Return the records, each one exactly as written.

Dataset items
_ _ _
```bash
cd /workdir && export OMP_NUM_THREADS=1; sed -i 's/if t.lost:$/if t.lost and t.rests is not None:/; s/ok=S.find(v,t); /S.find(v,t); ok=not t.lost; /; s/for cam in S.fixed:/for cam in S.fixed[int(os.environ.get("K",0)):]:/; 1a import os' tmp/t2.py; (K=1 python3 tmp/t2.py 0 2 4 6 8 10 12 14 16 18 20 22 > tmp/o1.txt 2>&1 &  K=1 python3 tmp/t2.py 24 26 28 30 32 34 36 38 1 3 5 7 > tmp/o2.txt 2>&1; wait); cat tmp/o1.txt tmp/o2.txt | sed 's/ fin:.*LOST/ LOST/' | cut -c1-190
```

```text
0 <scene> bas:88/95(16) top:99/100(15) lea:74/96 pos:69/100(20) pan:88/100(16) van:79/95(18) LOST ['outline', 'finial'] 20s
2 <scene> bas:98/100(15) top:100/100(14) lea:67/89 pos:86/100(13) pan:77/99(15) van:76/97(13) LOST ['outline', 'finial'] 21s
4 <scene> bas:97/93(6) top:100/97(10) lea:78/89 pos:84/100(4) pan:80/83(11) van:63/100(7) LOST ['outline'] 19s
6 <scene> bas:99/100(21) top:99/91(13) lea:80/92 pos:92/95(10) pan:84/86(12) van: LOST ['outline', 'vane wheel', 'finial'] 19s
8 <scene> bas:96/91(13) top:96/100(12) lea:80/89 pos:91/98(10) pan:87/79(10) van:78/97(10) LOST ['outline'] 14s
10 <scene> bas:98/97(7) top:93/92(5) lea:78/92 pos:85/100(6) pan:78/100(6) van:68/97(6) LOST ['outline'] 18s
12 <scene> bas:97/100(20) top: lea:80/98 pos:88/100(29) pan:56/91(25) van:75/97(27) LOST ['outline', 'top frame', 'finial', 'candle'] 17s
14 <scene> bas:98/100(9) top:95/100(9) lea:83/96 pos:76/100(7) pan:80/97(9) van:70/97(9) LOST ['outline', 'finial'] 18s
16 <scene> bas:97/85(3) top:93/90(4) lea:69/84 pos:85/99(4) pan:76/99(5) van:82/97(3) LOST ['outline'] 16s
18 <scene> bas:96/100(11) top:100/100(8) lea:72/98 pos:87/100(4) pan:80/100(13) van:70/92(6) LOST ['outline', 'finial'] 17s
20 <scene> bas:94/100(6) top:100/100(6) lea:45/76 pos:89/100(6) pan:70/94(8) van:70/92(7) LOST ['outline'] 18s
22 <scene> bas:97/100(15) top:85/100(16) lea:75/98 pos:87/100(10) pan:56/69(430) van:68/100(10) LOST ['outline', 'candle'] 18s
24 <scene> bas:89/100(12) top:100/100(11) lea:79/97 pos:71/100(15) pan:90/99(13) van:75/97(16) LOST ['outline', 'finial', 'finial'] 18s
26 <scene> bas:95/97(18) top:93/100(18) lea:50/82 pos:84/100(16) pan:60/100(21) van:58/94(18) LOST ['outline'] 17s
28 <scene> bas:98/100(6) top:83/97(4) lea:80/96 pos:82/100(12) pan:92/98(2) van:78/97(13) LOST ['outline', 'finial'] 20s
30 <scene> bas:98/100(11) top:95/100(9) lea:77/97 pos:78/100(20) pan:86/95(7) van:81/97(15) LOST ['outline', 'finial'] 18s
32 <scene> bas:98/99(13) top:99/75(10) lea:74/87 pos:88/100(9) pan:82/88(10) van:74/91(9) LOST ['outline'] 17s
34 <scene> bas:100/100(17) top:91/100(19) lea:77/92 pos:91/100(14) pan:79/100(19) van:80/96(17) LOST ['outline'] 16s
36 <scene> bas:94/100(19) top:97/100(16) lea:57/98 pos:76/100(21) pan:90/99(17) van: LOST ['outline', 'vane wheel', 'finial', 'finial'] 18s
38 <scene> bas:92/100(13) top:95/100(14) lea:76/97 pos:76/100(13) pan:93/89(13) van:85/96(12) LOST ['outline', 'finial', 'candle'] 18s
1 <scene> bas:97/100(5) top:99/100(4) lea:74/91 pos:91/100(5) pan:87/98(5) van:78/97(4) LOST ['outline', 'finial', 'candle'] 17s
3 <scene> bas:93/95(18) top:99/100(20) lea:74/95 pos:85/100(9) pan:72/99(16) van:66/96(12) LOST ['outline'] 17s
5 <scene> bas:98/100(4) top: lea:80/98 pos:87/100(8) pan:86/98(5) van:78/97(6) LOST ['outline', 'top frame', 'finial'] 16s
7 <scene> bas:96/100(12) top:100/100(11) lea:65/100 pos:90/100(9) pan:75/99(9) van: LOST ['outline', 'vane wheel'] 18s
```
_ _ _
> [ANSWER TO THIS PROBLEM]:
```bash
cd /workdir && export OMP_NUM_THREADS=1; sed -i 's/if t.lost:$/if t.lost and t.rests is not None:/; s/ok=S.find(v,t); /S.find(v,t); ok=not t.lost; /; s/for cam in S.fixed:/for cam in S.fixed[int(os.environ.get("K",0)):]:/; 1a import os' tmp/t2.py; (K=1 python3 tmp/t2.py 0 2 4 6 8 10 12 14 16 18 20 22 > tmp/o1.txt 2>&1 &  K=1 python3 tmp/t2.py 24 26 28 30 32 34 36 38 1 3 5 7 > tmp/o2.txt 2>&1; wait); cat tmp/o1.txt tmp/o2.txt | sed 's/ fin:.*LOST/ LOST/' | cut -c1-190
```

```text
0 <scene> bas:88/95(16) top:99/100(15) lea:74/96 pos:69/100(20) pan:88/100(16) van:79/95(18) LOST ['outline', 'finial'] 20s
2 <scene> bas:98/100(15) top:100/100(14) lea:67/89 pos:86/100(13) pan:77/99(15) van:76/97(13) LOST ['outline', 'finial'] 21s
4 <scene> bas:97/93(6) top:100/97(10) lea:78/89 pos:84/100(4) pan:80/83(11) van:63/100(7) LOST ['outline'] 19s
6 <scene> bas:99/100(21) top:99/91(13) lea:80/92 pos:92/95(10) pan:84/86(12) van: LOST ['outline', 'vane wheel', 'finial'] 19s
8 <scene> bas:96/91(13) top:96/100(12) lea:80/89 pos:91/98(10) pan:87/79(10) van:78/97(10) LOST ['outline'] 14s
10 <scene> bas:98/97(7) top:93/92(5) lea:78/92 pos:85/100(6) pan:78/100(6) van:68/97(6) LOST ['outline'] 18s
12 <scene> bas:97/100(20) top: lea:80/98 pos:88/100(29) pan:56/91(25) van:75/97(27) LOST ['outline', 'top frame', 'finial', 'candle'] 17s
14 <scene> bas:98/100(9) top:95/100(9) lea:83/96 pos:76/100(7) pan:80/97(9) van:70/97(9) LOST ['outline', 'finial'] 18s
16 <scene> bas:97/85(3) top:93/90(4) lea:69/84 pos:85/99(4) pan:76/99(5) van:82/97(3) LOST ['outline'] 16s
18 <scene> bas:96/100(11) top:100/100(8) lea:72/98 pos:87/100(4) pan:80/100(13) van:70/92(6) LOST ['outline', 'finial'] 17s
20 <scene> bas:94/100(6) top:100/100(6) lea:45/76 pos:89/100(6) pan:70/94(8) van:70/92(7) LOST ['outline'] 18s
22 <scene> bas:97/100(15) top:85/100(16) lea:75/98 pos:87/100(10) pan:56/69(430) van:68/100(10) LOST ['outline', 'candle'] 18s
24 <scene> bas:89/100(12) top:100/100(11) lea:79/97 pos:71/100(15) pan:90/99(13) van:75/97(16) LOST ['outline', 'finial', 'finial'] 18s
26 <scene> bas:95/97(18) top:93/100(18) lea:50/82 pos:84/100(16) pan:60/100(21) van:58/94(18) LOST ['outline'] 17s
28 <scene> bas:98/100(6) top:83/97(4) lea:80/96 pos:82/100(12) pan:92/98(2) van:78/97(13) LOST ['outline', 'finial'] 20s
30 <scene> bas:98/100(11) top:95/100(9) lea:77/97 pos:78/100(20) pan:86/95(7) van:81/97(15) LOST ['outline', 'finial'] 18s
32 <scene> bas:98/99(13) top:99/75(10) lea:74/87 pos:88/100(9) pan:82/88(10) van:74/91(9) LOST ['outline'] 17s
34 <scene> bas:100/100(17) top:91/100(19) lea:77/92 pos:91/100(14) pan:79/100(19) van:80/96(17) LOST ['outline'] 16s
36 <scene> bas:94/100(19) top:97/100(16) lea:57/98 pos:76/100(21) pan:90/99(17) van: LOST ['outline', 'vane wheel', 'finial', 'finial'] 18s
38 <scene> bas:92/100(13) top:95/100(14) lea:76/97 pos:76/100(13) pan:93/89(13) van:85/96(12) LOST ['outline', 'finial', 'candle'] 18s
1 <scene> bas:97/100(5) top:99/100(4) lea:74/91 pos:91/100(5) pan:87/98(5) van:78/97(4) LOST ['outline', 'finial', 'candle'] 17s
3 <scene> bas:93/95(18) top:99/100(20) lea:74/95 pos:85/100(9) pan:72/99(16) van:66/96(12) LOST ['outline'] 17s
5 <scene> bas:98/100(4) top: lea:80/98 pos:87/100(8) pan:86/98(5) van:78/97(6) LOST ['outline', 'top frame', 'finial'] 16s
7 <scene> bas:96/100(12) top:100/100(11) lea:65/100 pos:90/100(9) pan:75/99(9) van: LOST ['outline', 'vane wheel'] 18s
```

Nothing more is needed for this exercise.